For example, stone tablets of a certain shape double both as locations for important in-game messages but also as save points, depending on which button you press - and you should press both in turn, because in addition to saving when you can, you must also read every tablet you come across for riddle-solving purposes. Chests aren't intuitive either; each one involves performing a different action or solving a different type of puzzle in order to open it halfway, at which point Lemeza must hit the chest with his whip in order to open it the rest of the way. Why would this be, given that chests in every other game can be opened by standing directly in front of them and pressing either an action button or an "Up" arrow? Why would standing back a half-open chest and hitting it with a whip be the key to opening it? Goodness knows - and that's only the tip of the iceberg when it comes to La-Mulana's highly unusual solutions to simple in-game problems.

The game simply does not include enough information internally to help anyone beat it on their own; brute-forcing puzzles without the help of a walk-through would have taken me weeks. Much of the game's puzzles involve events transpiring in a non-intuitive order; killing a monster in one area may cause an event to trigger in a completely separate area, such as a falling box or a flipped switch - but there's rarely much indication as to why or how certain actions will trigger others. The game's stone tablets offer beautifully worded riddles aimed at helping the player to solve each level's more complicated puzzles, but smaller stuff like invisible bridges, false walls, and stubborn chests require a lot of trial and error - or a quick Google search or two.

The game is difficult, as promised; many monsters require super-fast reflexes and multiple whip-slashes to defeat, and my memory got a work-out as well when it came to keeping track of false floors and invisible spikes.

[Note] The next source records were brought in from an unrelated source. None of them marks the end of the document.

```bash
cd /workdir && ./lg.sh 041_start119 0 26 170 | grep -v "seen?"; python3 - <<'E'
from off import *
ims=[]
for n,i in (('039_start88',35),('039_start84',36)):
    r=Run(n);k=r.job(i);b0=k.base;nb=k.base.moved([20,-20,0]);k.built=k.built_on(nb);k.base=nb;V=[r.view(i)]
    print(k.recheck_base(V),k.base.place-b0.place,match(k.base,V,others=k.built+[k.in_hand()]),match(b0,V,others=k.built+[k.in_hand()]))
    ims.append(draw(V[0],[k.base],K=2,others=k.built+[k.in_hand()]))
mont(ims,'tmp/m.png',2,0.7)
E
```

However, I didn't consider the game's puzzles to be difficult so much as frustratingly random. Since the bulk of game lends itself so well to an on-the-go format of play, I felt disappointed when I had to dig my phone out of my pocket to figure out how to progress. I preferred to plough through tombs in short bursts while waiting at bus stops, appointments, and lunch dates - but many portions of the game are too inaccessible and opaque to solve without additional help from a walk-through or a forum thread. I don't mind fighting a tricky monster over and over again, but having to reach for my phone just to look up how to turn off a power switch felt far more frustrating - especially if I'd already wasted an hour trying intuitive solutions that had no effect. Often the "real" solution would turn out to be something far more bizarre, like defeating a monster in a completely different area.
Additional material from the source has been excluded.